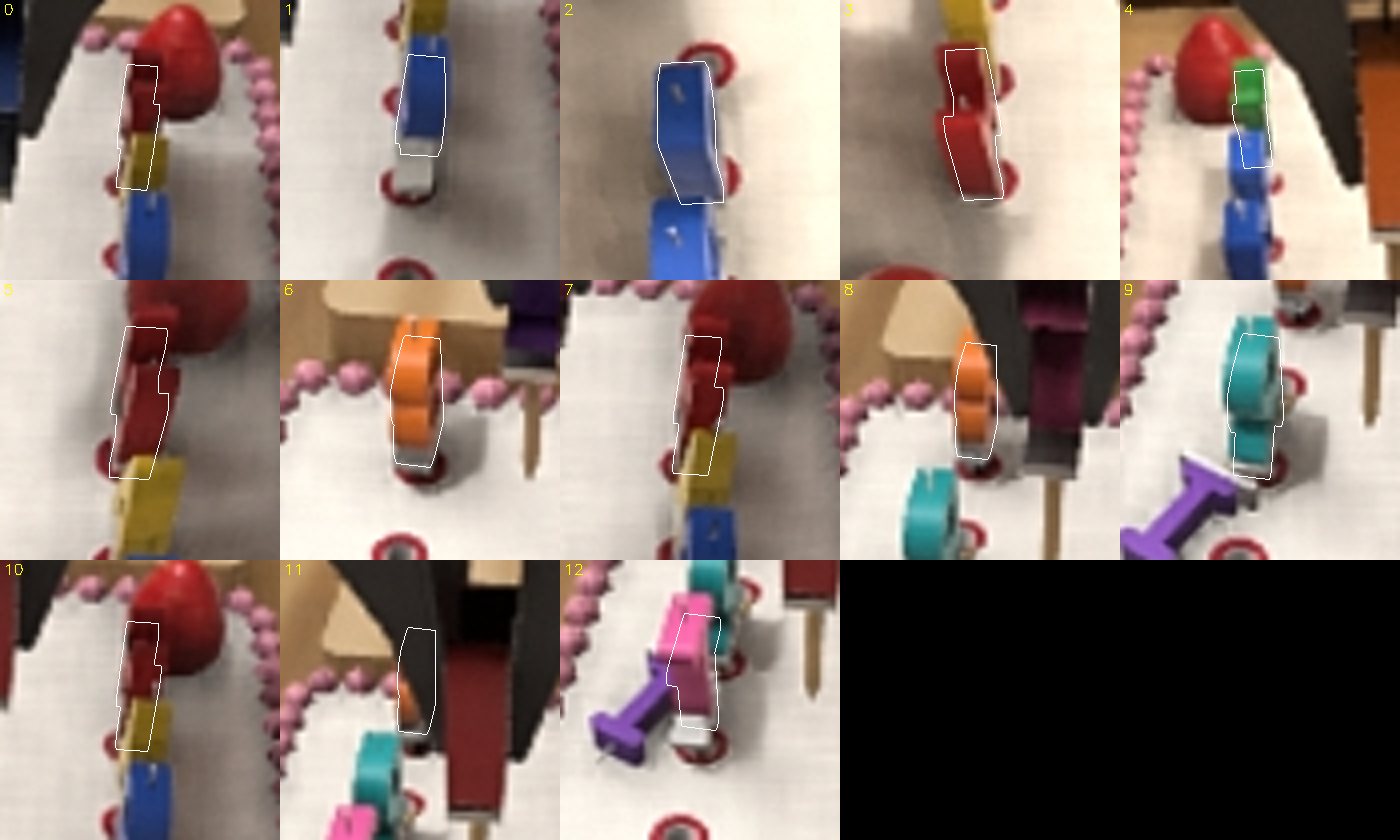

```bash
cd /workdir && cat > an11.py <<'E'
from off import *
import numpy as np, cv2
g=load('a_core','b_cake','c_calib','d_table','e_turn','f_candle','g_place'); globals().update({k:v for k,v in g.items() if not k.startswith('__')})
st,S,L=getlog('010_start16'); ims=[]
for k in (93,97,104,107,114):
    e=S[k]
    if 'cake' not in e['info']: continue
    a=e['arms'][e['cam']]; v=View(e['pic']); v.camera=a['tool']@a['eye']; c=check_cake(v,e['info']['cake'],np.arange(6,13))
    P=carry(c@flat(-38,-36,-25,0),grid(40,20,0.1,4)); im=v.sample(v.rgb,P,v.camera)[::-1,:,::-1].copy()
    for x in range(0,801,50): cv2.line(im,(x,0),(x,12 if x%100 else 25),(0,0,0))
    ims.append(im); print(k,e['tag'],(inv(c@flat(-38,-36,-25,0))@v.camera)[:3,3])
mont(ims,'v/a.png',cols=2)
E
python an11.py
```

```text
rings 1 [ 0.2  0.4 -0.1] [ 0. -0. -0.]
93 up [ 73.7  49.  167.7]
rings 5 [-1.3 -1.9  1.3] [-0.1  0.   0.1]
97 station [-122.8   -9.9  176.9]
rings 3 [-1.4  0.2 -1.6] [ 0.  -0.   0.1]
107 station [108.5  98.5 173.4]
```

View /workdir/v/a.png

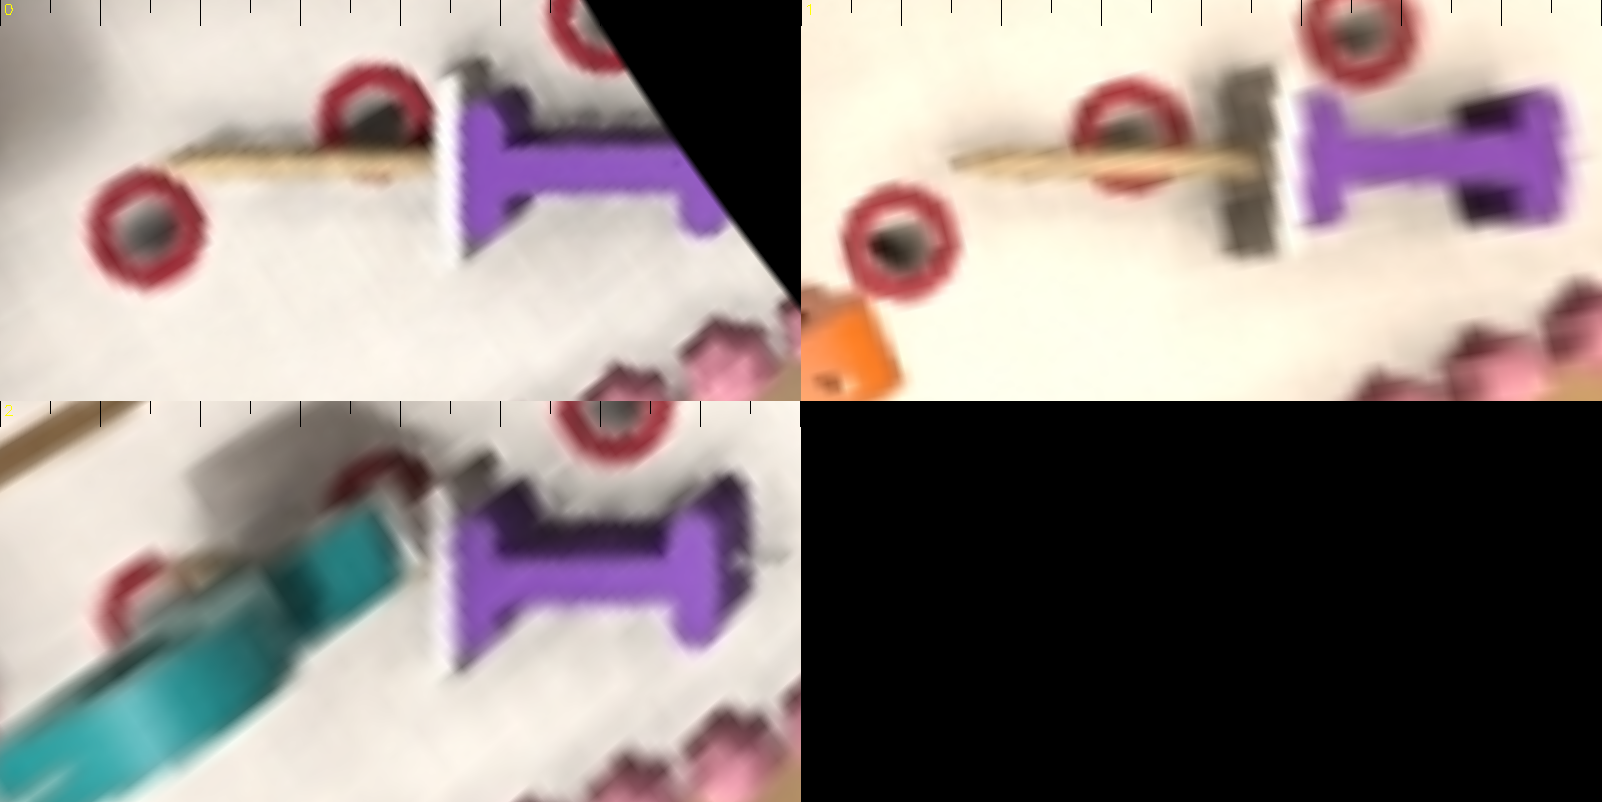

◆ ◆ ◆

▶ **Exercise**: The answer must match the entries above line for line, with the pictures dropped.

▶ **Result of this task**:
```bash
cd /workdir && cat > an11.py <<'E'
from off import *
import numpy as np, cv2
g=load('a_core','b_cake','c_calib','d_table','e_turn','f_candle','g_place'); globals().update({k:v for k,v in g.items() if not k.startswith('__')})
st,S,L=getlog('010_start16'); ims=[]
for k in (93,97,104,107,114):
    e=S[k]
    if 'cake' not in e['info']: continue
    a=e['arms'][e['cam']]; v=View(e['pic']); v.camera=a['tool']@a['eye']; c=check_cake(v,e['info']['cake'],np.arange(6,13))
    P=carry(c@flat(-38,-36,-25,0),grid(40,20,0.1,4)); im=v.sample(v.rgb,P,v.camera)[::-1,:,::-1].copy()
    for x in range(0,801,50): cv2.line(im,(x,0),(x,12 if x%100 else 25),(0,0,0))
    ims.append(im); print(k,e['tag'],(inv(c@flat(-38,-36,-25,0))@v.camera)[:3,3])
mont(ims,'v/a.png',cols=2)
E
python an11.py
```

```text
rings 1 [ 0.2  0.4 -0.1] [ 0. -0. -0.]
93 up [ 73.7  49.  167.7]
rings 5 [-1.3 -1.9  1.3] [-0.1  0.   0.1]
97 station [-122.8   -9.9  176.9]
rings 3 [-1.4  0.2 -1.6] [ 0.  -0.   0.1]
107 station [108.5  98.5 173.4]
```

View /workdir/v/a.png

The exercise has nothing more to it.